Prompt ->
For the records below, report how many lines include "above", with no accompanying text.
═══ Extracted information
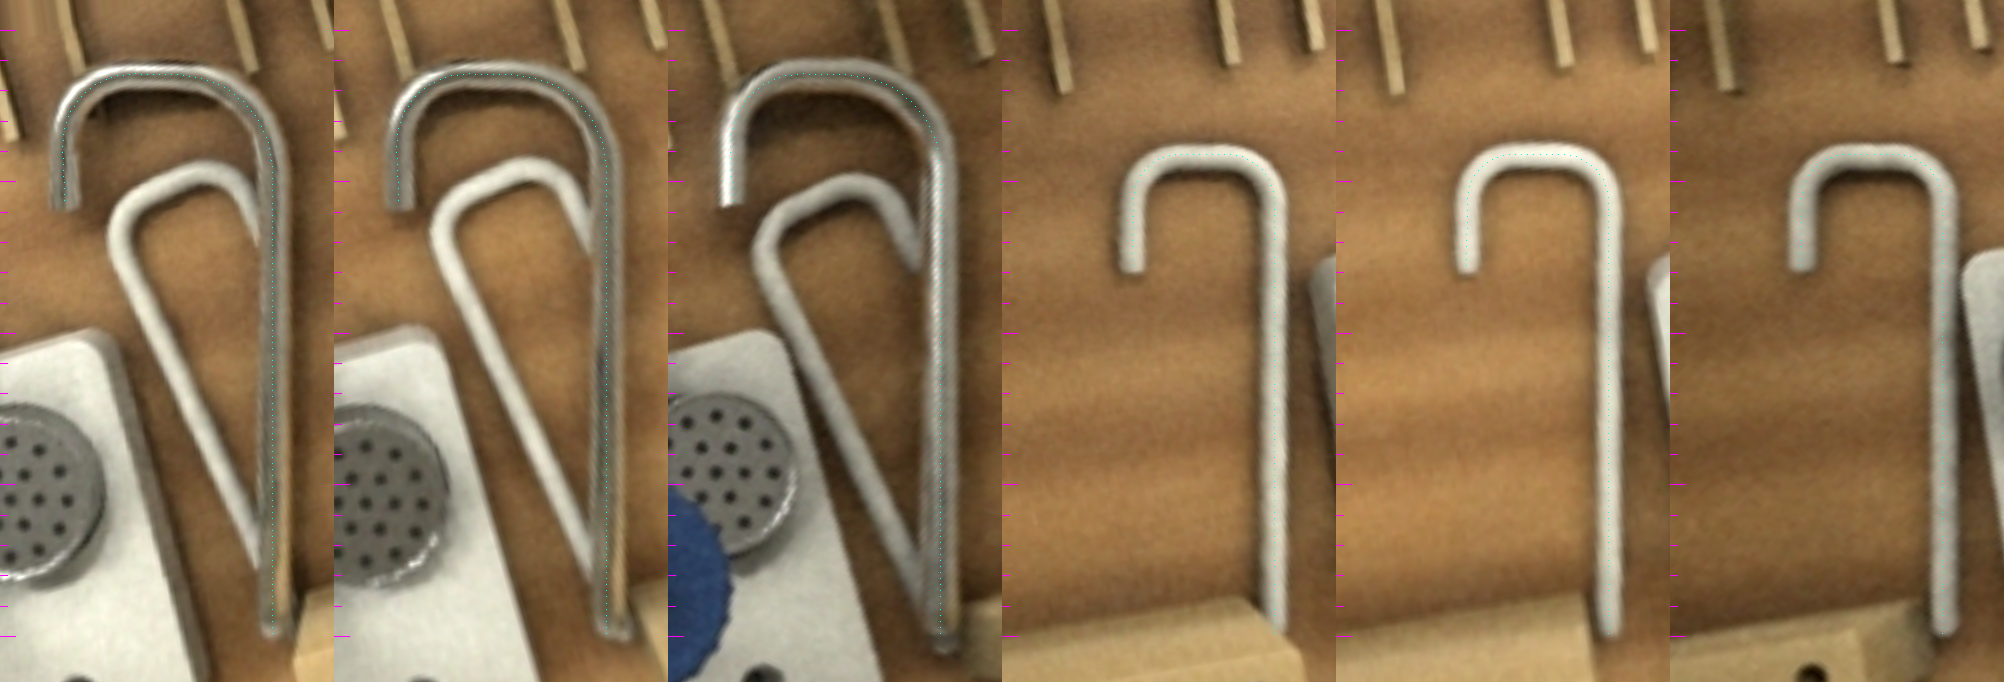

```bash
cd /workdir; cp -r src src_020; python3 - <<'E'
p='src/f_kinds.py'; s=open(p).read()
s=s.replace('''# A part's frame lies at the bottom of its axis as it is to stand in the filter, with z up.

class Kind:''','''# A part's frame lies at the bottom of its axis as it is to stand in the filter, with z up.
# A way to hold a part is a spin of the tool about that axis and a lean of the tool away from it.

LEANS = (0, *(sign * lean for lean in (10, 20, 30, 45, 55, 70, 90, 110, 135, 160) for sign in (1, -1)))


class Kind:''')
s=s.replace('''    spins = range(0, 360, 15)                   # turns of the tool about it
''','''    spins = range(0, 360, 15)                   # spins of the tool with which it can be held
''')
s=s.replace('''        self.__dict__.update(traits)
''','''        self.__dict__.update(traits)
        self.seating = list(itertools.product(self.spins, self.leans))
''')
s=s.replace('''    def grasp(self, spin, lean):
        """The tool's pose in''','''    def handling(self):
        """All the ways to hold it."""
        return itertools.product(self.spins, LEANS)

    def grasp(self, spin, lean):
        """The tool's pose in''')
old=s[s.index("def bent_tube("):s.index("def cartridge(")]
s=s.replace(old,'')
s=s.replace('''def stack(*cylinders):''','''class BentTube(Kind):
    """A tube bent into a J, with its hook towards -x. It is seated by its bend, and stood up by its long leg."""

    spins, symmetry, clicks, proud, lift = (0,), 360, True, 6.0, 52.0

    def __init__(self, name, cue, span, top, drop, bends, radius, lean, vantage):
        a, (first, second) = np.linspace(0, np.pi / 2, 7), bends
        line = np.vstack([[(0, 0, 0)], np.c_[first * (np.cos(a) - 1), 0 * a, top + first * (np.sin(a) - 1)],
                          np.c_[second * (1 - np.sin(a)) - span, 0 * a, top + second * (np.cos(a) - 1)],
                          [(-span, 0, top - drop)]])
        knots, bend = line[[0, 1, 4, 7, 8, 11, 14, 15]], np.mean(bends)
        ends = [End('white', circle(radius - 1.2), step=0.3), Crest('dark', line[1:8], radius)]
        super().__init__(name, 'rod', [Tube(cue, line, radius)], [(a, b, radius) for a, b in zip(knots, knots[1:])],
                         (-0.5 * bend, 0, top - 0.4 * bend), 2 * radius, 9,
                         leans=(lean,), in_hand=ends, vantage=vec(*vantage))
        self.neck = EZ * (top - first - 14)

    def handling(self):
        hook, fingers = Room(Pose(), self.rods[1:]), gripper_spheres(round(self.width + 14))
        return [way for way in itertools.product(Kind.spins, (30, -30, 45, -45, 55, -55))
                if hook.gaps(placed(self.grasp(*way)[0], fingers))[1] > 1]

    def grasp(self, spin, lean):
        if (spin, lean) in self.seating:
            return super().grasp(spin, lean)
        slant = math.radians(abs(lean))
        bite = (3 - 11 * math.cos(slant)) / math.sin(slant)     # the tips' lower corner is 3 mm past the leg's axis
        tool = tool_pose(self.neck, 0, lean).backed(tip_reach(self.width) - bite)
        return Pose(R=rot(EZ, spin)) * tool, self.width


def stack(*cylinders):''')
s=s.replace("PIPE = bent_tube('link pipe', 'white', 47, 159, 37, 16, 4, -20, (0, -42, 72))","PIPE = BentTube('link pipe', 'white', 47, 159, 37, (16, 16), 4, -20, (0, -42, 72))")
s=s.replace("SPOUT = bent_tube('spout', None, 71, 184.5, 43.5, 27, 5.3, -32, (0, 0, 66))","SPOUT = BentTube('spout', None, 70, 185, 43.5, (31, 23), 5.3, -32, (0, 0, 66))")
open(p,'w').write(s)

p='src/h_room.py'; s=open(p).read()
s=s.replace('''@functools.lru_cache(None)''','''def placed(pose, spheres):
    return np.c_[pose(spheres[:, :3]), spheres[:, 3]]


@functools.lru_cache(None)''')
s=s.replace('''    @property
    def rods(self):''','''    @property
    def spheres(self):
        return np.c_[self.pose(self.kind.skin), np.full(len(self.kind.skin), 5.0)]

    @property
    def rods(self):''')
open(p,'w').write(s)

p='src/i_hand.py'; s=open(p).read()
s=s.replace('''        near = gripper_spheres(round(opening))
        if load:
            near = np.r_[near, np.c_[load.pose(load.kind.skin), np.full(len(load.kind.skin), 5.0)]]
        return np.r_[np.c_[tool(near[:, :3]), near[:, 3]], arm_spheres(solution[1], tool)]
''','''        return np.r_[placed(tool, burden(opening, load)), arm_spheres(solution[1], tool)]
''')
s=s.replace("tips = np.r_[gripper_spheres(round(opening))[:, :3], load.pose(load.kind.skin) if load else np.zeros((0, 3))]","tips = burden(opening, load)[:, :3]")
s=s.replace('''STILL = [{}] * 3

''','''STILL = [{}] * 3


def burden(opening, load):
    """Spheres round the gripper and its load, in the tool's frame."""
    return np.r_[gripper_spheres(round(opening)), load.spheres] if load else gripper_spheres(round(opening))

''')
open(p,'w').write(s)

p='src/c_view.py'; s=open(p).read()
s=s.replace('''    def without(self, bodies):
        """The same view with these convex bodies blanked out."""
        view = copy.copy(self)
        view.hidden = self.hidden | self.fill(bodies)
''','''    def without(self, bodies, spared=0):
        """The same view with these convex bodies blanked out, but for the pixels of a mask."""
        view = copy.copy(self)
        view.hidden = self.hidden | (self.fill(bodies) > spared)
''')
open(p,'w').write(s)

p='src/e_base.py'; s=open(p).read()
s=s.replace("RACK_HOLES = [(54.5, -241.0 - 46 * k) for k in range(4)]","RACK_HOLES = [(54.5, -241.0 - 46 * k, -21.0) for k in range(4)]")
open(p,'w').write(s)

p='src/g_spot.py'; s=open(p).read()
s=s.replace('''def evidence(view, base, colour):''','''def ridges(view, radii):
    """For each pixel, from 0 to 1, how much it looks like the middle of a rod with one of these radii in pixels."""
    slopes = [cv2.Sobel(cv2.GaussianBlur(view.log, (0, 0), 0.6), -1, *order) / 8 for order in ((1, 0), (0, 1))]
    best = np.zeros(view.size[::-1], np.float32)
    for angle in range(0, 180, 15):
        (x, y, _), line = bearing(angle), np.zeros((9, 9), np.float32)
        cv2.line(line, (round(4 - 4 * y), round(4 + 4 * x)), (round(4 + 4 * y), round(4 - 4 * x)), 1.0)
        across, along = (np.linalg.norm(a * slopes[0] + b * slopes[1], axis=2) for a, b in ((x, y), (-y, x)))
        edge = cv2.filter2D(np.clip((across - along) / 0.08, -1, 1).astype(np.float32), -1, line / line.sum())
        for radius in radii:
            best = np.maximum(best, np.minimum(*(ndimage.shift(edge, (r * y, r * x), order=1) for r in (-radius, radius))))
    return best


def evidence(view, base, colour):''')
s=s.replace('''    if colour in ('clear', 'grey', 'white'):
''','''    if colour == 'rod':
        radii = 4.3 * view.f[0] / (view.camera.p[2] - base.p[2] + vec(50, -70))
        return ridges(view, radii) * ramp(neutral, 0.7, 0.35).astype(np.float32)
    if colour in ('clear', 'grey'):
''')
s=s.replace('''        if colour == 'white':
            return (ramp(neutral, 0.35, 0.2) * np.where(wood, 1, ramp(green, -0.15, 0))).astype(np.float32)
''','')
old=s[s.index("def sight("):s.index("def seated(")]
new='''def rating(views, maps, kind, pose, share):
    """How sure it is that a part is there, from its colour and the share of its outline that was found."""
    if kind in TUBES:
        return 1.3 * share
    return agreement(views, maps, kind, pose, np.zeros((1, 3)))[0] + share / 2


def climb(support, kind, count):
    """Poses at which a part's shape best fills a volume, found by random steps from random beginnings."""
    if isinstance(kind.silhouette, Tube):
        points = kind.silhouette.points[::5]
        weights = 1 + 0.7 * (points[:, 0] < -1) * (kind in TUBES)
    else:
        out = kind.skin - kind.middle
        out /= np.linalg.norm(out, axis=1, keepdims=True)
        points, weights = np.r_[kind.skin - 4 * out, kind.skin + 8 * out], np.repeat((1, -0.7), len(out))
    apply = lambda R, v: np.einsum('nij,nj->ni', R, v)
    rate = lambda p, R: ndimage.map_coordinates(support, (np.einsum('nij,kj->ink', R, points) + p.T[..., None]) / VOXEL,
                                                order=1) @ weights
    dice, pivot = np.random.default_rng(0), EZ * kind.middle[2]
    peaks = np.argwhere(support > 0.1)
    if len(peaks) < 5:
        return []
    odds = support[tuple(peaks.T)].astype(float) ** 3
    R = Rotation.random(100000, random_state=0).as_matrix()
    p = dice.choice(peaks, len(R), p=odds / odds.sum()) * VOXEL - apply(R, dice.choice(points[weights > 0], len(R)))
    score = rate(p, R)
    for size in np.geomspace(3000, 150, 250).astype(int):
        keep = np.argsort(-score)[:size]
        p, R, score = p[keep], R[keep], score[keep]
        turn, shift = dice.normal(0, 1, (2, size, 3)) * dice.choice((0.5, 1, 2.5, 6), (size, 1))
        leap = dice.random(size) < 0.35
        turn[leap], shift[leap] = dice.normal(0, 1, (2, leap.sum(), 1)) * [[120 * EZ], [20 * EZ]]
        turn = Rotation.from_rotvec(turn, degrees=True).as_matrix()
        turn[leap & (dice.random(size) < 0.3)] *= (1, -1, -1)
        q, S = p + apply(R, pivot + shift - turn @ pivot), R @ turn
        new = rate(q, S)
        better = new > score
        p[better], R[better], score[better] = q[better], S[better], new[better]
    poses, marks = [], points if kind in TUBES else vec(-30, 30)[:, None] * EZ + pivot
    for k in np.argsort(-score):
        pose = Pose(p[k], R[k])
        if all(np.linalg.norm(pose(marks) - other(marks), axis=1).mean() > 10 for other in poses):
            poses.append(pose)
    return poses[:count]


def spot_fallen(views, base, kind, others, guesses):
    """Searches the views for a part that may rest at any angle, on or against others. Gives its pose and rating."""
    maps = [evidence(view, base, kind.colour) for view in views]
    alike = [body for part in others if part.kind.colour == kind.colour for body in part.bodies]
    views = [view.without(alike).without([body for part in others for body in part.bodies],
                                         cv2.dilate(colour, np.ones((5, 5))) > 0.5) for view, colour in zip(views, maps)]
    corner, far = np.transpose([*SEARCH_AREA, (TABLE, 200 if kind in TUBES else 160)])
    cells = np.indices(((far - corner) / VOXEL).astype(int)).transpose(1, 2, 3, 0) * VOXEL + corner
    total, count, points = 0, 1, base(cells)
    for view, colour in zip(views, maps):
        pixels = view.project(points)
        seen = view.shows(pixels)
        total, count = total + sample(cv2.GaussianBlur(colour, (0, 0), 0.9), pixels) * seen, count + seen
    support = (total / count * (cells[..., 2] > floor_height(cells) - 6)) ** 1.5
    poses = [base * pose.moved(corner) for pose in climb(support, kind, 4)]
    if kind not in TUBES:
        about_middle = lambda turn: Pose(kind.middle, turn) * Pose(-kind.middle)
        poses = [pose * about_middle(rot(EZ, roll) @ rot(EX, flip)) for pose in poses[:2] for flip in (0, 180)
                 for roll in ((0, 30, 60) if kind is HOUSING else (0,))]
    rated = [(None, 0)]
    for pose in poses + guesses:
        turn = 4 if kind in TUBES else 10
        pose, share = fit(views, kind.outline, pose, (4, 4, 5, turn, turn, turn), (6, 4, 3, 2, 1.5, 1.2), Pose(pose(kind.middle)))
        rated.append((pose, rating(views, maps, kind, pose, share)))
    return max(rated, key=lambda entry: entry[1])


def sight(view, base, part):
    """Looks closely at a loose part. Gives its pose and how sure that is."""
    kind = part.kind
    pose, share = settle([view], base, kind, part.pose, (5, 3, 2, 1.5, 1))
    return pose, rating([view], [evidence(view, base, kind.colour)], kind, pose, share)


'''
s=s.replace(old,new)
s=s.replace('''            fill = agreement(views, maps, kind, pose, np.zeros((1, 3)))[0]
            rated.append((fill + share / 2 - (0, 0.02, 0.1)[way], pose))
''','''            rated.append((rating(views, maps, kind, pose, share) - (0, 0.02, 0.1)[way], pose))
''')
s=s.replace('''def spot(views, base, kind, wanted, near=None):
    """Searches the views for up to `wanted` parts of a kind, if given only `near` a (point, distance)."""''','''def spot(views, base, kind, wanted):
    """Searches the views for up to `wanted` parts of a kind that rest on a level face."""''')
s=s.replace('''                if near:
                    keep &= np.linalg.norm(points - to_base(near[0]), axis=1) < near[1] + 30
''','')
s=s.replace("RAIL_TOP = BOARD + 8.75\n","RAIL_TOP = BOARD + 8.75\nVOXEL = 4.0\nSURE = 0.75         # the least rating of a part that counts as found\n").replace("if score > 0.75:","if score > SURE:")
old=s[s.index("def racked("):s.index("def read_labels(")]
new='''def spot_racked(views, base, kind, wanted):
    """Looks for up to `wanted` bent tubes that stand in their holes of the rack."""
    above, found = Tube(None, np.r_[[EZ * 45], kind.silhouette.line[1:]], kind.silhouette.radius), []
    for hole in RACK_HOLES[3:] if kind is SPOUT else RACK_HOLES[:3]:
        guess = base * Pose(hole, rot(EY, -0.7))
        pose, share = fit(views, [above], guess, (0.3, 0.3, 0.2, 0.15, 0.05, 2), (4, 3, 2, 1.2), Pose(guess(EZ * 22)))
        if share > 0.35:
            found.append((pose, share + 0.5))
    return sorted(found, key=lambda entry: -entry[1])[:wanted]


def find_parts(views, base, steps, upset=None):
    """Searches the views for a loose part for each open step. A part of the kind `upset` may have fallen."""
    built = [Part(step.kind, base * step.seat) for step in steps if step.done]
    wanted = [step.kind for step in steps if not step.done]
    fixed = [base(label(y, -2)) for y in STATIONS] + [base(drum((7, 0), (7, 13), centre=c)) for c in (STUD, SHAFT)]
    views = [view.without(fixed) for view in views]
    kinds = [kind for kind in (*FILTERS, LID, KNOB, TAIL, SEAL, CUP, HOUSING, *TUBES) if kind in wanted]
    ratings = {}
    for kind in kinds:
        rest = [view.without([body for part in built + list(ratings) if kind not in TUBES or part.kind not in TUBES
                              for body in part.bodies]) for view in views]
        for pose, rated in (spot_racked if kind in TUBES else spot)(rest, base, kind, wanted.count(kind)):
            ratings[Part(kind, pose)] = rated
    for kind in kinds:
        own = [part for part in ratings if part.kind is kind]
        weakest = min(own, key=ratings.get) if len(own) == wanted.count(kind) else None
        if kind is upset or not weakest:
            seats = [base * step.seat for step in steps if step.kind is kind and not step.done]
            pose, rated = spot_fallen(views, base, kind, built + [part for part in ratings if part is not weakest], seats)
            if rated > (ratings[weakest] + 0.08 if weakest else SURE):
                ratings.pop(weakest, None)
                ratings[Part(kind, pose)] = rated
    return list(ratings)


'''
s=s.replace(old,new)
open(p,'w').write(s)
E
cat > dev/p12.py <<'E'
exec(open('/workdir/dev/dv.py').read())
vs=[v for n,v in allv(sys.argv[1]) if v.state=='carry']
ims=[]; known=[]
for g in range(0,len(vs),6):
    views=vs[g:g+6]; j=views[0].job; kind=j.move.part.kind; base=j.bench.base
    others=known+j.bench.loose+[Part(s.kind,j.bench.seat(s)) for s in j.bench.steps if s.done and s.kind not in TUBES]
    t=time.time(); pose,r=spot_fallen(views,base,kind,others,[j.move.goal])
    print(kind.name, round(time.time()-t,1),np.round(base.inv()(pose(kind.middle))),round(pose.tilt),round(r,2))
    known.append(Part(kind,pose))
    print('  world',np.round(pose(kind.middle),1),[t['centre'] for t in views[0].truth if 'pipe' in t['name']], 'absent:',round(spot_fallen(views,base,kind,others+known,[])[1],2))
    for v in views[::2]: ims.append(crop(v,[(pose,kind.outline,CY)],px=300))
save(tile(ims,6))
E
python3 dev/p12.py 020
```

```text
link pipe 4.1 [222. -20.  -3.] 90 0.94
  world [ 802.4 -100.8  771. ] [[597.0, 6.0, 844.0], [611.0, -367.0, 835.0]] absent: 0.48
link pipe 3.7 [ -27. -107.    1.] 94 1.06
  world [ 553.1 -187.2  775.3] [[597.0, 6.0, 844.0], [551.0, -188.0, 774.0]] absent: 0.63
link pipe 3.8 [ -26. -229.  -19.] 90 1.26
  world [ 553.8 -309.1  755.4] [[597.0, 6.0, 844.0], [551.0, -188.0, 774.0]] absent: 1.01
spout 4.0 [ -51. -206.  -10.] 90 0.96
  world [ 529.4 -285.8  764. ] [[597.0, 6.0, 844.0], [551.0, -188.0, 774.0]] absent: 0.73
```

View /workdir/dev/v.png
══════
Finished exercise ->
2